Los imperialistas enviaron soldados de catorce ejércitos para atacar el nuevo estado obrero. Los comunistas rusos instaron a estos soldados a negarse a atacarles y, en cambio, apoyaran la revolución. Muchos soldados de todos los ejércitos se negaron a atacar a sus hermanos rusos. El Ejército Rojo ruso derrotó el ataque imperialista.
Durante la guerra estadounidense contra Vietnam, hubo rebeliones contra el racismo del ejército estadounidense y su guerra por parte de soldados y marineros estadounidenses en todas las bases y barcos militares, incluido Vietnam. Los gobernantes estadounidenses se enfrentaron a un ejército en rebelión y a una feroz resistencia vietnamita. Algunos soldados comunistas reclutaron a otros soldados para luchar por el comunismo. Estados Unidos se retiró de Vietnam.

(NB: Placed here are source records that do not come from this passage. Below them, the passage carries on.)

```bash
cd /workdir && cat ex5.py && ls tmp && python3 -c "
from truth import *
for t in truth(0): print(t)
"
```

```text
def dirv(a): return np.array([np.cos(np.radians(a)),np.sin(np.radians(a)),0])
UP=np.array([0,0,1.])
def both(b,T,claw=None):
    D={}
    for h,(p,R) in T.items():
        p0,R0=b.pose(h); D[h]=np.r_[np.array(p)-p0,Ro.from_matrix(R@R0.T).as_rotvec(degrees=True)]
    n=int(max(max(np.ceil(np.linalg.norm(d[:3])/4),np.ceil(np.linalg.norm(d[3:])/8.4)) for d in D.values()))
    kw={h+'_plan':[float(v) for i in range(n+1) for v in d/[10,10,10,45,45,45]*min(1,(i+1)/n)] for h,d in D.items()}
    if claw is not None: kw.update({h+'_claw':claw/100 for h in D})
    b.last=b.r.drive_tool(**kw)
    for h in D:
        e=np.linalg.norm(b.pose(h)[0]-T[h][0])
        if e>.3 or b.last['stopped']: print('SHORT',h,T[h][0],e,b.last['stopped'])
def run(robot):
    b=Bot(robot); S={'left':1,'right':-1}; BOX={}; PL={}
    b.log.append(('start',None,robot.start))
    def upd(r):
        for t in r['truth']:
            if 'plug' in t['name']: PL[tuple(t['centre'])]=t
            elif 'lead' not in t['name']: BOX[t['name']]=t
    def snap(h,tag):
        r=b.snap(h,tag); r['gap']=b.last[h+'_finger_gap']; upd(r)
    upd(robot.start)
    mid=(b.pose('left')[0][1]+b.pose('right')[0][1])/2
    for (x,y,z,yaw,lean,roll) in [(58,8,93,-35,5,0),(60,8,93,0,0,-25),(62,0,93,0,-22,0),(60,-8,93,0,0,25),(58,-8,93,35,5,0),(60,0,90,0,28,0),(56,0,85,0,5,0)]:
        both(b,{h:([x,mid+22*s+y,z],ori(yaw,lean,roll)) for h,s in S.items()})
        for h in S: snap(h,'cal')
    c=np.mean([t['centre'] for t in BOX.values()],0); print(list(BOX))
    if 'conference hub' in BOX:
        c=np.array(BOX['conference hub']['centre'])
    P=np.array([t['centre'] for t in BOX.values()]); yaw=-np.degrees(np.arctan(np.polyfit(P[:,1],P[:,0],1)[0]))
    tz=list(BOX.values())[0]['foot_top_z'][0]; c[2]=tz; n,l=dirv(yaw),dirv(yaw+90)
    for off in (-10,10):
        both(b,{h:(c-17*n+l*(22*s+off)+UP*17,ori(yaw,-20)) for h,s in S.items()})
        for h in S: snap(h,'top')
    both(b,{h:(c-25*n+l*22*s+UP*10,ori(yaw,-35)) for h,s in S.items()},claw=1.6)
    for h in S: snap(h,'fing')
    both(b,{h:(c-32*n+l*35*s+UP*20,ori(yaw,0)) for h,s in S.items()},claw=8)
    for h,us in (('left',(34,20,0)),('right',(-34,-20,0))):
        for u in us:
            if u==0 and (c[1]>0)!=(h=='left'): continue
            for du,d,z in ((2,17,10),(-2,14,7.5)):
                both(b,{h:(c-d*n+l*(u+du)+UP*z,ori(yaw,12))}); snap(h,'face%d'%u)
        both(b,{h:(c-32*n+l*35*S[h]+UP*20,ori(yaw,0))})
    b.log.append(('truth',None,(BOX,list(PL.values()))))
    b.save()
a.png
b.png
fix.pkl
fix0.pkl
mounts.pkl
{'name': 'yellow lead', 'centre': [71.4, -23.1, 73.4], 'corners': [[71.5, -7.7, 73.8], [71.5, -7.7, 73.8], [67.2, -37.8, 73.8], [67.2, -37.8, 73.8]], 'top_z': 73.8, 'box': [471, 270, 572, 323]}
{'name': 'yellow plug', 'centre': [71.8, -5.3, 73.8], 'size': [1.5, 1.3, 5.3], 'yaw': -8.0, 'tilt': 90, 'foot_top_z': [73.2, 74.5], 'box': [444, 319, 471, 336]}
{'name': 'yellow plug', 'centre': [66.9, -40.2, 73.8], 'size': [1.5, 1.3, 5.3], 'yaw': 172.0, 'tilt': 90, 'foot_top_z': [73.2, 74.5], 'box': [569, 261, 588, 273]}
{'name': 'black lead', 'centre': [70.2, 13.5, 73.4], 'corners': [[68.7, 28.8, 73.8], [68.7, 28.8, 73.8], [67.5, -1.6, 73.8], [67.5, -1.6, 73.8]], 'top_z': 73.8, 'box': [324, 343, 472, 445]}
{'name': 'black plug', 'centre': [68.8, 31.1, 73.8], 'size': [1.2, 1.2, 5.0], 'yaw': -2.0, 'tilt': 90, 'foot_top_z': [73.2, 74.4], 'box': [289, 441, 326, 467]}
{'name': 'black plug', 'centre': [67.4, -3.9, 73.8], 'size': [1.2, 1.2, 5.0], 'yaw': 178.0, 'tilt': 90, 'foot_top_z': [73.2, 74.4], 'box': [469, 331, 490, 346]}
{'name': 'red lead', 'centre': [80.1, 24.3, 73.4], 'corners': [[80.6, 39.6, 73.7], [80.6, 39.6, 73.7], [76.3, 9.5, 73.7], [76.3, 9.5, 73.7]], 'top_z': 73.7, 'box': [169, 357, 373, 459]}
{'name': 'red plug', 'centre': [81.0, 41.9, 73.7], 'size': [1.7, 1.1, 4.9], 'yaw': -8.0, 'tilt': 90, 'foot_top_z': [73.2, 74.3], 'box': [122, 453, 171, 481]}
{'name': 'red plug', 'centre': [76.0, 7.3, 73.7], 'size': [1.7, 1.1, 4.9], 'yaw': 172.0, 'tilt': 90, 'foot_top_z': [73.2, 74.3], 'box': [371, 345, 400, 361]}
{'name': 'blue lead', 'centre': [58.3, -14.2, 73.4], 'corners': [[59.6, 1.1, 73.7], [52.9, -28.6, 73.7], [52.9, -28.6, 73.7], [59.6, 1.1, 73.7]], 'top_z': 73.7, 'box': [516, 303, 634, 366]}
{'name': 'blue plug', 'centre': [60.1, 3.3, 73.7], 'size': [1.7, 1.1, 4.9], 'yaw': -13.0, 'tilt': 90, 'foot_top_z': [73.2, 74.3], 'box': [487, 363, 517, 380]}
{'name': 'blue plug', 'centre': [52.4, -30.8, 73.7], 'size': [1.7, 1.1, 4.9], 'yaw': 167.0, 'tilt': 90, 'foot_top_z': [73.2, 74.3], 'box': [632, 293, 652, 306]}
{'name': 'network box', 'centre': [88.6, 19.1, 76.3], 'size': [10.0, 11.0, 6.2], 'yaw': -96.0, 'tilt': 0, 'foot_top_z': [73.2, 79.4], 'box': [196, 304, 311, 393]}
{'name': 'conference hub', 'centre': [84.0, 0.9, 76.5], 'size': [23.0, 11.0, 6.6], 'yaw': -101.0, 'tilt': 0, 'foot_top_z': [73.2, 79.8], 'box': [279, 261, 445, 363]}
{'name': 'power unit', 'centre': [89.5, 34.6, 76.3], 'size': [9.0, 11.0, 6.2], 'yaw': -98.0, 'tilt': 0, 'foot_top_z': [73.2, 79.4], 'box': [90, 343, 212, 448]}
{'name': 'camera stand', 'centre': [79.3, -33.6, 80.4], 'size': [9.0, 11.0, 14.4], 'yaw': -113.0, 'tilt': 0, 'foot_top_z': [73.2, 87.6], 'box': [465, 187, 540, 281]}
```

Hoy, los gobernantes estadounidenses se enfrentan a la amenaza del fin de su privilegio petrodólar. El fin de sus esperanzas de recuperar su hegemonía perdida. Continuarán esta guerra.
Estar dentro del ejército y las fábricas para contrarrestar el racismo y fascismo de los gobernantes y movilizar a soldados, marineros y trabajadores enfadados, frustrados y sobrecargados en busca de soluciones es clave para movilizar y convertir su guerra imperialista en una revolución comunista.